Recently, while browsing old photos, I found a letter from the monastery times, a shy love letter that was written to me by a priest, when I was twelve years old. And he had enclosed a photo of himself. Back then I didn’t find it as amazing as I find it today. I boasted to my mother that a priest was so familiar with me and I showed her the photo. She had no suspicions. And when the intrusive priest invited me to the monastery during the holidays, I went there.

I understand that society cannot give pedophiles a free pass. But I also know that they are tender, caring, loving, and far less selfish than you might think. They wouldn’t have to be like that at all because there are children who get involved with curiosity. I was certainly being exploited by these adults, but I also felt taken seriously. We weren’t just doing sexual stuff. One of the three wrote poems. I have still memorized one of his poems to this day. And once we talked about the topic of a school essay that I had to write. The next time we met, he handed me a typewritten sheet on which he had put down his thoughts about the subject. These were the thoughs of an adult. I incorporated them into my school essay and suddenly they became my thoughts. They took me further. The man later married and had children. From my first partner, the one who was later transferred to another monastery, I can almost certainly say that he would not have been able to marry and have a family.

After I had recently reported on my monastery experiences in the course of abuse discussions on Austrian television, I received an email in which a woman told me that a relative of her, a teacher, had just killed herself. He was (rightly) accused of indecently touching a student.

Let’s just take care that we don’t stage a witch hunt now. No question, the children must be protected. And the victims have a right to be heard. But what do we do with the perpetrators? It makes good sense that there are statutes of limitations in the law. There once was a legal understanding for this. The main focus cannot be on perpetrators whose crimes have expired. All people should have a chance to learn how their behavior can stay within the legal framework. And when they have learned it, they have put in more effort than some who now play the morally indignant, although they do not even know the traps of such a disposition.

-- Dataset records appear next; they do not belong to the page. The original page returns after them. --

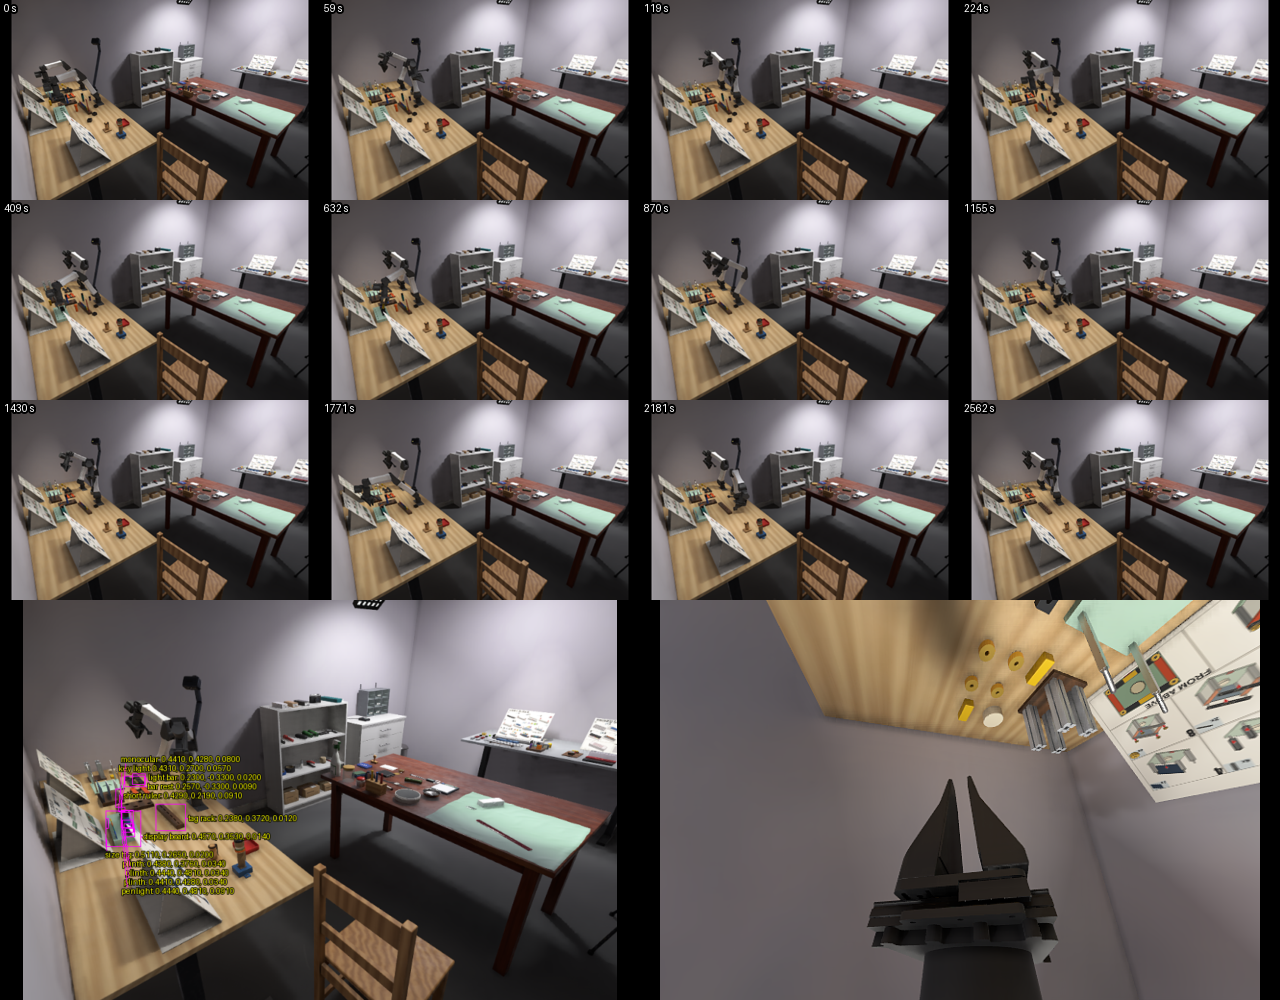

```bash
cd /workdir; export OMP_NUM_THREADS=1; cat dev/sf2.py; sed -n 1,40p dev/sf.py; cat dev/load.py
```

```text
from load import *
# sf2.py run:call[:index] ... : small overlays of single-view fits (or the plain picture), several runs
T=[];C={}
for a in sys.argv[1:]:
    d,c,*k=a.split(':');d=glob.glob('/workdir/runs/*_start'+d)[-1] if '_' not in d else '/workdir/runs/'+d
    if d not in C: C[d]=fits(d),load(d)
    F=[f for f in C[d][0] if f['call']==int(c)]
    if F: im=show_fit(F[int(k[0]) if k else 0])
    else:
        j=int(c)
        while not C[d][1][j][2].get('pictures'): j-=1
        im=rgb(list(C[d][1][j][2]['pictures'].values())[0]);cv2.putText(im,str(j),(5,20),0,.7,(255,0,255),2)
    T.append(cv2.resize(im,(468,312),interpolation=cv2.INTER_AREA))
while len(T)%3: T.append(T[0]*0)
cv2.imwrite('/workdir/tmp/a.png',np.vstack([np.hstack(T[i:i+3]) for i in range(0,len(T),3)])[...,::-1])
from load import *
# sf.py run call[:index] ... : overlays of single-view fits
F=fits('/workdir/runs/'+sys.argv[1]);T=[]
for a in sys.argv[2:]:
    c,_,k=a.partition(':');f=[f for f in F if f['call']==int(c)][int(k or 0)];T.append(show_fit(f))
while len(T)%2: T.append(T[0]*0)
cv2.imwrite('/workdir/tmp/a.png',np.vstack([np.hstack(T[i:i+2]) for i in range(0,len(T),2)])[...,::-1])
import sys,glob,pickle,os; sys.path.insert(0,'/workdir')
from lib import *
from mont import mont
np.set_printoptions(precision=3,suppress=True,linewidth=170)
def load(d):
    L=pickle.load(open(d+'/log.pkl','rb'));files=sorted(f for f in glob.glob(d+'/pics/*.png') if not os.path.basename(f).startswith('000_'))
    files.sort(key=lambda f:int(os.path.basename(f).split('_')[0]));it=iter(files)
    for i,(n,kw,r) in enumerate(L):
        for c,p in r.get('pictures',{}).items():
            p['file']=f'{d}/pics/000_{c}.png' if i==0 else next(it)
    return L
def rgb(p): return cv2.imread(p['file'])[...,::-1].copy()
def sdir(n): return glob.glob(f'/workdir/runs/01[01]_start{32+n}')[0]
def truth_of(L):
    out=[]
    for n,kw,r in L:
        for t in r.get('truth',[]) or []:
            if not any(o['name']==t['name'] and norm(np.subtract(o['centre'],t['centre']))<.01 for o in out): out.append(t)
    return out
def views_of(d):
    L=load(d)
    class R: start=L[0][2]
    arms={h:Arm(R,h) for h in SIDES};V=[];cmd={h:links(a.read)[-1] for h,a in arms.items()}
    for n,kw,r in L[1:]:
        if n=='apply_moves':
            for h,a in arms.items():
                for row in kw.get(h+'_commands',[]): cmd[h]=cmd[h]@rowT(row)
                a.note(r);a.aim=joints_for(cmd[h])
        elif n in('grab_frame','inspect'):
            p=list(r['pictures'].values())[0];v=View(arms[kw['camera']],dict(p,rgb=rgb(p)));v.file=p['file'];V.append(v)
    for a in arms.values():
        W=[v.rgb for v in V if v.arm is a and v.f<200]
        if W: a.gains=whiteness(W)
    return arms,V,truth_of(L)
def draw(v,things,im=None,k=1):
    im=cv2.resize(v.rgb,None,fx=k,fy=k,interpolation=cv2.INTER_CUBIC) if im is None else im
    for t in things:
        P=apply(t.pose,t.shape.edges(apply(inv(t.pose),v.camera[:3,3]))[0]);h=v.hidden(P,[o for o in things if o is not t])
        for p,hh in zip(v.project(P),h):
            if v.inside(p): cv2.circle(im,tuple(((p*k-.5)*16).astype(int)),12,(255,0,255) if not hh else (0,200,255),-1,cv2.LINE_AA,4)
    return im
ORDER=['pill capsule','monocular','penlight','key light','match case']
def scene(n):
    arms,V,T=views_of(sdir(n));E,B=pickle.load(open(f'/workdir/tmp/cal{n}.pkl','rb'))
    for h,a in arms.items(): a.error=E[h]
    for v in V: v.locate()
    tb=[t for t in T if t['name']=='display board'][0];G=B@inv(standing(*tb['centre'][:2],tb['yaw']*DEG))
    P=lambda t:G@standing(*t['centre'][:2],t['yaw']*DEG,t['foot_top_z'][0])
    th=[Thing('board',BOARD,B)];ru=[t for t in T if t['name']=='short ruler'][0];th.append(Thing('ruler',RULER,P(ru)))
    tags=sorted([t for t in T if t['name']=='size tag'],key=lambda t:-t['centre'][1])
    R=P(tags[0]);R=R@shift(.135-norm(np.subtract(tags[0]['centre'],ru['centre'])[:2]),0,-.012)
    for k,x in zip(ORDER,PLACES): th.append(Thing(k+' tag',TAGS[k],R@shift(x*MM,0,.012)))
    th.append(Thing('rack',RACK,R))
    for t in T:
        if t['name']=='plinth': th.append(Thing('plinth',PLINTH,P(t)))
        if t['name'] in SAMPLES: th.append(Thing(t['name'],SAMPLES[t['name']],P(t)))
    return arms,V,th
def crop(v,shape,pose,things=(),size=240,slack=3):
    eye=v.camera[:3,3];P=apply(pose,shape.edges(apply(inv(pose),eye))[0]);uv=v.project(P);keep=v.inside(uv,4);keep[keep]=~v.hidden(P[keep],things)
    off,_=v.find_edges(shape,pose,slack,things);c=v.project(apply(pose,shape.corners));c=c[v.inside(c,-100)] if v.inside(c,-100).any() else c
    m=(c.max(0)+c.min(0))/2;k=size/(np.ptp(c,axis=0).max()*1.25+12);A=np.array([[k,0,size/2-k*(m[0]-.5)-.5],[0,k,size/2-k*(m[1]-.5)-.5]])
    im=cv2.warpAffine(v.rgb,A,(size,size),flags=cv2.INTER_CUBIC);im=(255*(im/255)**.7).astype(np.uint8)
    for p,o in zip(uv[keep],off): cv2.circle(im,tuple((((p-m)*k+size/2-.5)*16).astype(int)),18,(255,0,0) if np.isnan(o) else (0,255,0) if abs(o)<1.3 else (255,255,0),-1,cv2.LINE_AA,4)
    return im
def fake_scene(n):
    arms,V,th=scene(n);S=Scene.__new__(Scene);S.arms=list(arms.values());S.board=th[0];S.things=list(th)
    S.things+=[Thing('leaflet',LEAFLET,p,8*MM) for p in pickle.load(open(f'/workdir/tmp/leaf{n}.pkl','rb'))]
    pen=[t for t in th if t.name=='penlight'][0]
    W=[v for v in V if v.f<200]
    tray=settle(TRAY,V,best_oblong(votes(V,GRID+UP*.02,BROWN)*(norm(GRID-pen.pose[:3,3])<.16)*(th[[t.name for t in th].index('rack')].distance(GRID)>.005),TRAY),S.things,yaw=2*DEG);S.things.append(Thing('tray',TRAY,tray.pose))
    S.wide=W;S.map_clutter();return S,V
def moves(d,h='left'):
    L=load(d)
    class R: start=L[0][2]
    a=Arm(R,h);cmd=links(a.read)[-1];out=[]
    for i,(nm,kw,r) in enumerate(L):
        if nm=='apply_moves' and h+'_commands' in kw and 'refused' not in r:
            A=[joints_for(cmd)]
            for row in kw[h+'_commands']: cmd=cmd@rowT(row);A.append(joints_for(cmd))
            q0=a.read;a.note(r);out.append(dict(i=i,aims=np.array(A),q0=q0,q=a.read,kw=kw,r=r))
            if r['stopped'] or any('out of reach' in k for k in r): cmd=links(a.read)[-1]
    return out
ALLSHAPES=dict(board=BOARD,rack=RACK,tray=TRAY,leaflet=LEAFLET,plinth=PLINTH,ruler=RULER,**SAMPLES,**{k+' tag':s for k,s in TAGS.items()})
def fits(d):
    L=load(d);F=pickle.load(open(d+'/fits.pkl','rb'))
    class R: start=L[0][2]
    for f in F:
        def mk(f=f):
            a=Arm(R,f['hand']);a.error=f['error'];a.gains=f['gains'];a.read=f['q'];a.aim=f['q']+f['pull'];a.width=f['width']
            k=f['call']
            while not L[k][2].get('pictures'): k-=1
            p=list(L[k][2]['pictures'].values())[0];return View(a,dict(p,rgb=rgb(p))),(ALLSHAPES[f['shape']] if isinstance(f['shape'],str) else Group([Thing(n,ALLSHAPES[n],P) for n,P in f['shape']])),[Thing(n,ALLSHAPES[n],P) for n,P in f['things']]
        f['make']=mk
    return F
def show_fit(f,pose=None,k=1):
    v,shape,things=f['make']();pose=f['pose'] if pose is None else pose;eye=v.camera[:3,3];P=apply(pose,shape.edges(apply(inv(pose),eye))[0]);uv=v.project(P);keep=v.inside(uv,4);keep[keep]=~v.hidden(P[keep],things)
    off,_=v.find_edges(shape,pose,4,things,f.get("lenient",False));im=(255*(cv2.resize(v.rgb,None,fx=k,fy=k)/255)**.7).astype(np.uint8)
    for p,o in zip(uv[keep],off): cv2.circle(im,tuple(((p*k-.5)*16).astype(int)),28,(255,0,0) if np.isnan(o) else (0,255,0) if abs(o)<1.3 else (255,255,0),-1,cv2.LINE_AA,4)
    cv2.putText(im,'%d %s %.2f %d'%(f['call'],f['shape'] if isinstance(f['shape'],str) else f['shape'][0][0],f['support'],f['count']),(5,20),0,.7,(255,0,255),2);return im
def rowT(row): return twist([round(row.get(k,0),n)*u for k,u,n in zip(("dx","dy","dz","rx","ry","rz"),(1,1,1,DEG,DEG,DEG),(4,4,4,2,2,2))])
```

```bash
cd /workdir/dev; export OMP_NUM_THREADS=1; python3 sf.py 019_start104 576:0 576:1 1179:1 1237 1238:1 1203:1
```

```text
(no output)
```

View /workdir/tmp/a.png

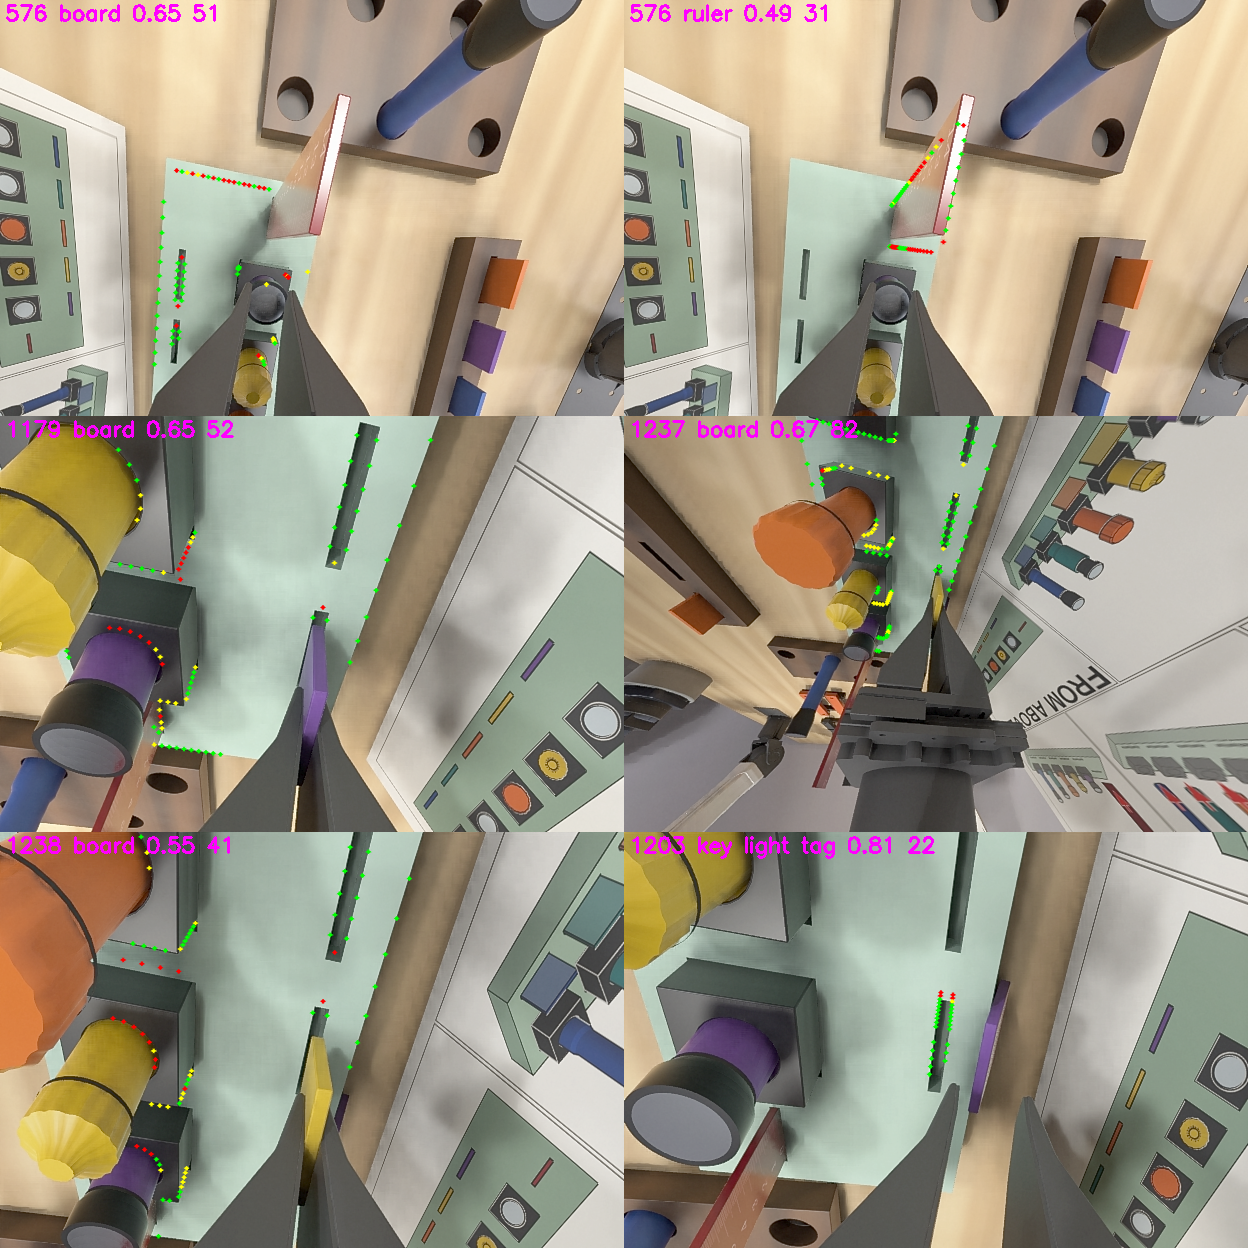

The main aim of the current discussion of pedophilia and pedosexuality must be to uncover current cases and prevent future ones. Dealing with history is important for the victims. They have an unlimited claim to it. But society? After all, the topic touches the most intimate areas of people. Of victims and perpetrators. No matter what this area is like, it is protected by our social constitution. I don’t want to see these people put in the pillory.

The best way to protect children is to help pedophiles cope with their socially unintegrable tendency in a way that does not affect criminal law. But the current criminalization campaign is going in a completely different direction and is therefore not helpful. It must be possible to offer a form of help to a person who obviously cannot manage his behavior on his own. In a way which does not immediately deny him human rights.

Media-aggravated politicians come up with suggestions on how to tighten criminal law and how to remove limitation periods. If we equate pedophiles with child molesters and sex offenders, we have a bigger media spectacle, but we lose all standards for sensible measures. In my legally untrained eyes, these are different paragraphs.